The UAB MCRC is a multidisciplinary program uniquely positioned to promote research related to the causes, diagnoses, treatments and improved care of patients with arthritis and musculoskeletal diseases. The MCRC builds on the capabilities of the UAB Comprehensive Arthritis, Musculoskeletal, and Autoimmunity Center (CAMAC) and its thematic workgroups (Experimental Therapeutics &Biomarkers;Neurobehavioral Medicine;Epidemiology, Prevention, &Outcomes;Genetics and Functional Genomics;Immunology, Autoimmunity &Inflammation;Bone, Cartilage and Connective Tissue). An outstanding MCRC Methodology Core is comprised of experts in biostatistics (Redden, Howard, McGwin, Aslibekyan), data management (Westfall), statistical genetics and bioinformatics (Cui, Lefkowitz, Liu) and health services research (Kilgore).
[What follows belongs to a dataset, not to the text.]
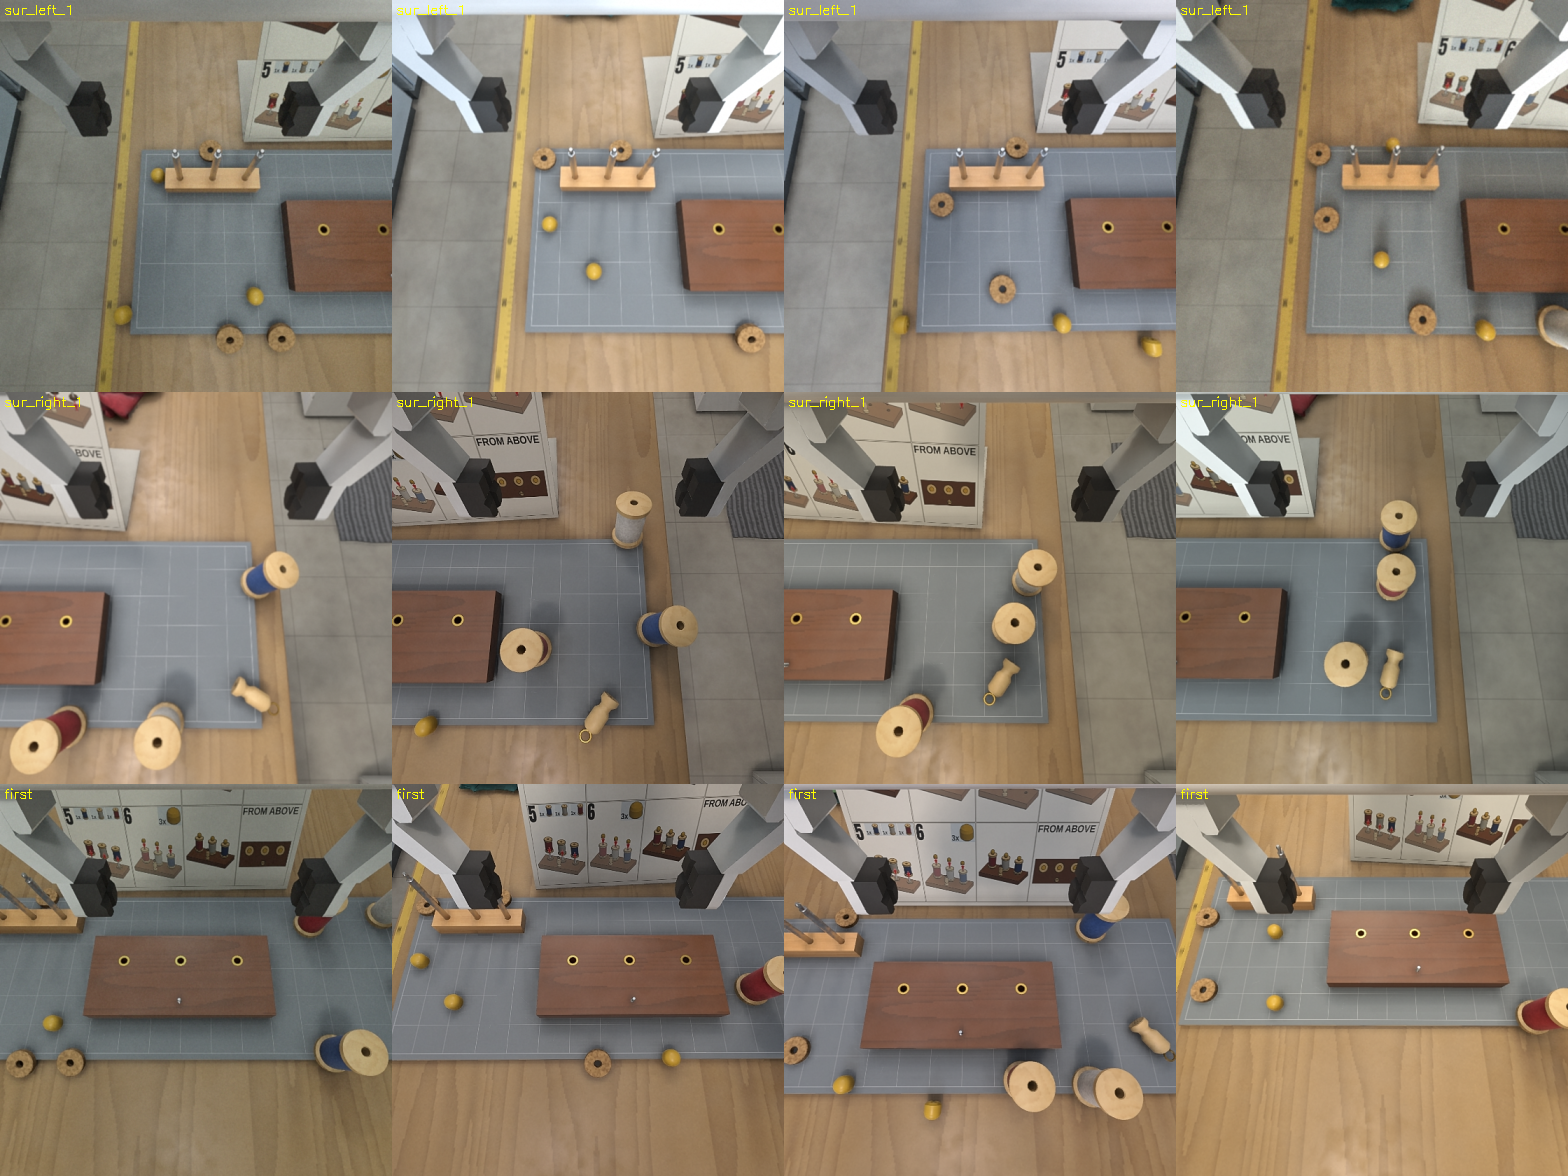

All have a proven record of collaborative clinical investigation in musculoskeletal diseases. This proposal includes 3 innovative projects: 1. Genetic Determinants of Cell Type-Specific Gene Expression in RA (Brown/Bridges);2. Facilitating Treat-to-Target Strategies Using Novel Health Technology with Decision Support (Curtis);3. Adaptive Immune Responses to Gut Microbiota in Juvenile &Adult Spondyloarthritis (Elson). Projects 1 and 3 focus on populations for which there is a paucity of clinical research: (African-Americans with RA and juvenile spondyloarthritis). All projects leverage and expand upon substantial existing resources, including ongoing cohorts. The Administrative Core coordinates MCRC activities, sets the strategic agenda, facilitates interactions and collaborations, promotes scientific development, and performs evaluation of MCRC programs. Four advisory groups have been established to assist the MCRC Director and Associate Director in maximizing the strengths of the MCRC's projects, as well as in identifying and correcting weaknesses: 1. Executive Committee;2. Internal Advisory Committee;3. External Advisory Committee;4. Data Safety Monitoring Committee. The Scientific Development Program, which promotes the introduction and development of new techniques and nurtures young and new faculty in arthritis and musculoskeletal disease research, ensures the continued energy and vitality of this MCRC.

Public Health Relevance

The UAB MCRC will support innovative research to: 1. Understand regulation of gene expression in immune cells of African-Americans with RA;2. Utilize electronic tools to help rheumatologists improve outcomes of RA patients;3. Understand the role of intestinal bacteria in children and adults with spondyloarthritis. MCRC programs will teach new research methods and encourage new investigators in rheumatic diseases.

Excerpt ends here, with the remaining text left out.